The rest of the day proceeded pretty uneventfully from there, but I came back the next day to practice, still riding high off my cool moment from the day before. Who do I see but the father from yesterday (let’s call him Tyler)? He greets me as “that bullseye guy” (to which I blush) and we get to practice.

That day, the store was being managed by a friend of Maggie’s rather than Maggie herself (I think she’d come down with a stomach bug). [We’ll call him] Franky watched us shoot, gave us pointers on form, made jokes – the usual. That was, until he said something about a “Mega Boom.” After a run collecting my arrows, I returned to the line and asked what that was all about.

Rather than answer me in words, his eyes just lit up and he ran around the corner to the back office. About a minute or two later, he returned holding what looked like a bike pump, a small mesh net, a clamp of some kind, and an empty 2-liter soda bottle. I watch as he assembles the whole thing and begins apparently pumping air into the empty plastic bottle. When he’s done, he’s left with a highly pressurized soda bottle fixed to a little stand, and I suddenly see what’s going on: an explosive target.

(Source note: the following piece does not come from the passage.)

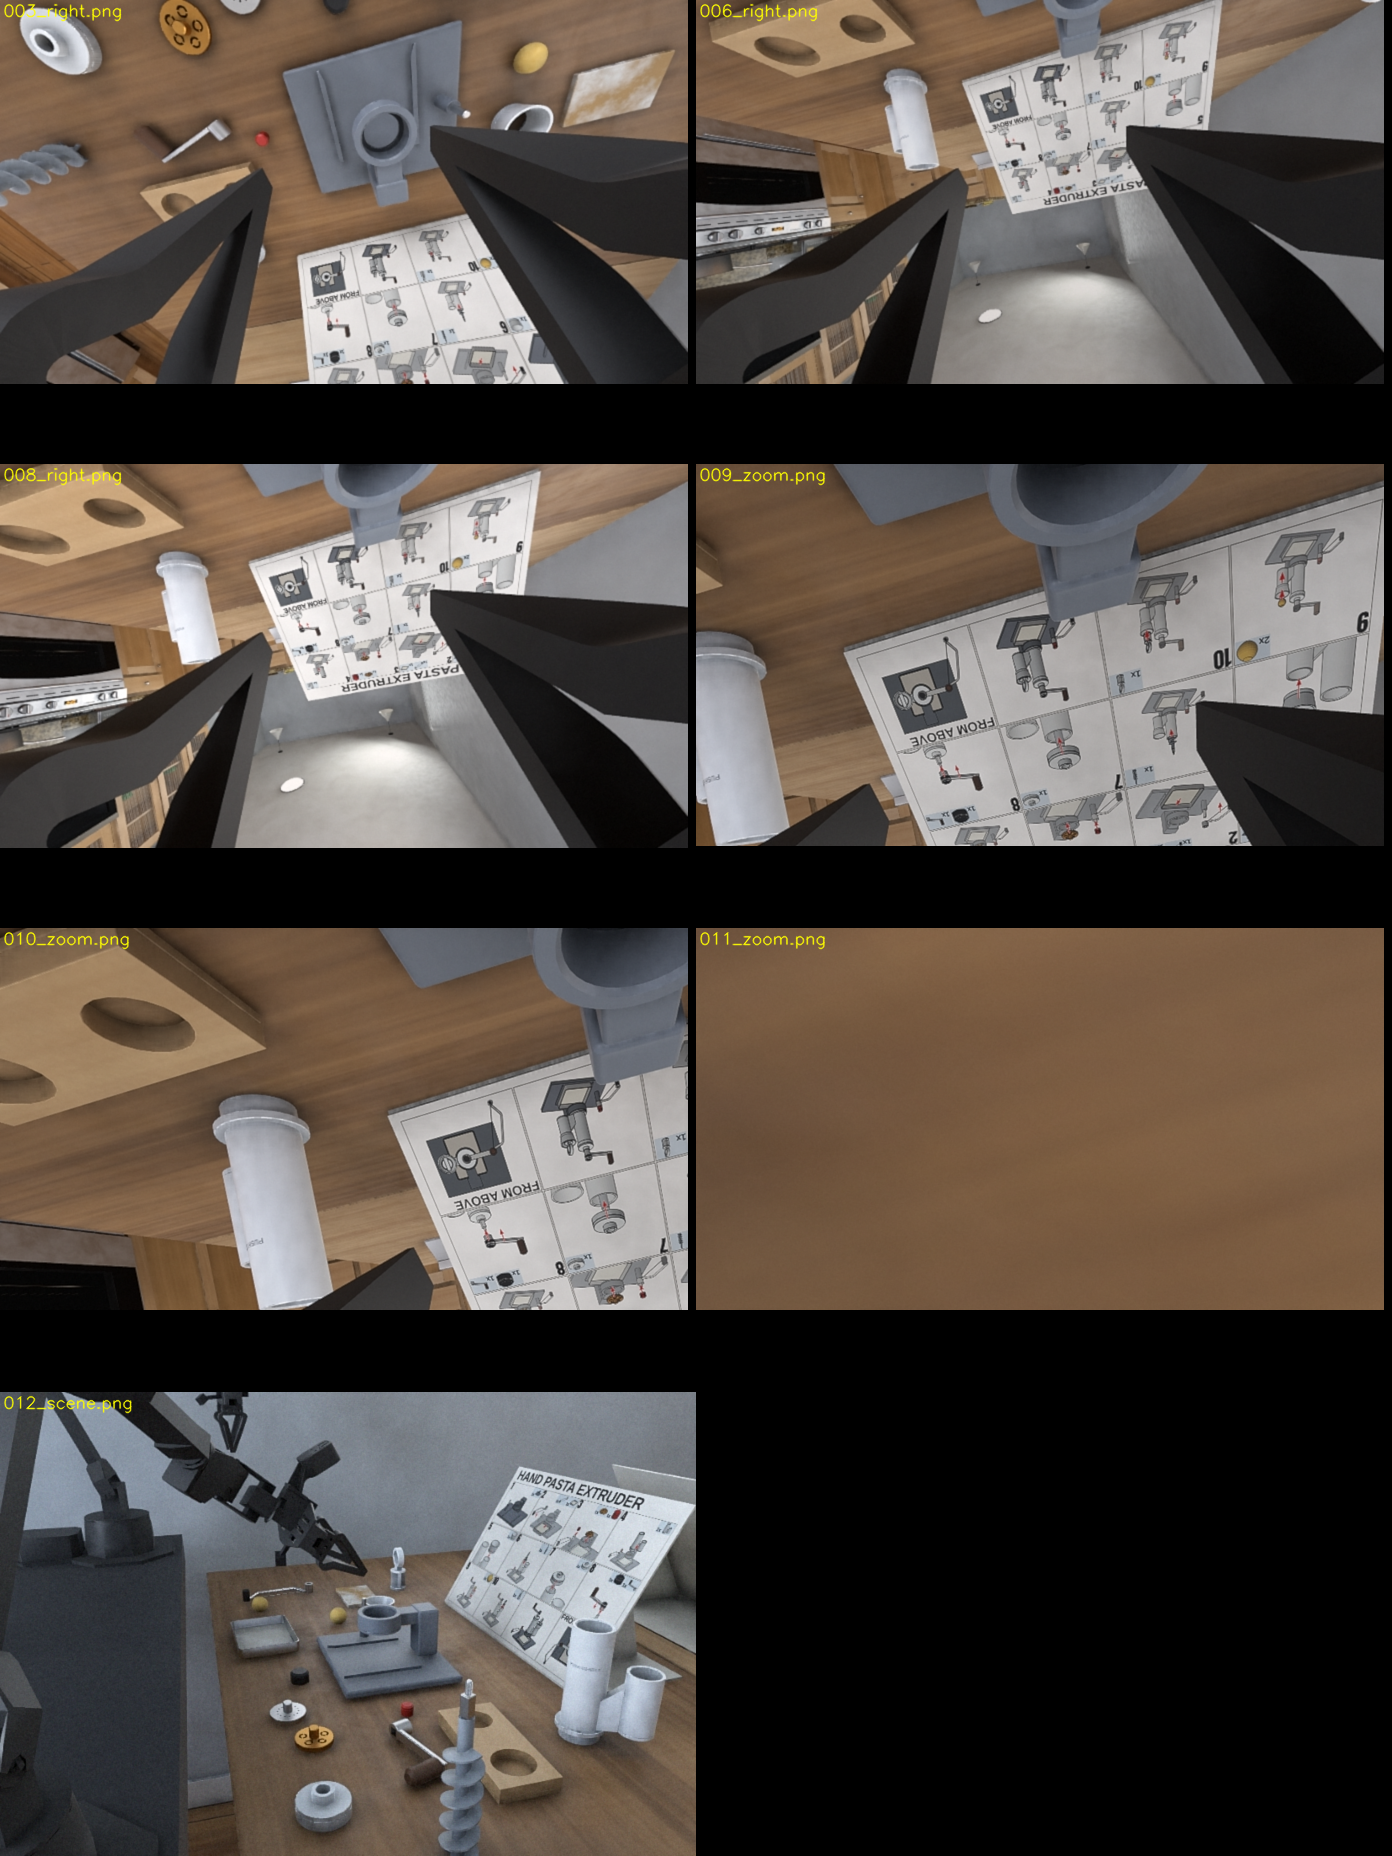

Now, for context, Maggie’s since moved to a larger location, but the range at that time was relatively small, maybe 15-meters long from target to wall. Thing was, the wall was a warehouse door that opened out into a parking lot. When he sees that we understand what he’s offering us, Franky goes, “Yeah, we might want to head outside for this.” He sets the bottle on top of one of the targets at the end of the range, opens the door, and motions us out into said parking lot. He walks us to approximately 50-meters away (approximately 160-feet, for my imperials) and gives us the green flag.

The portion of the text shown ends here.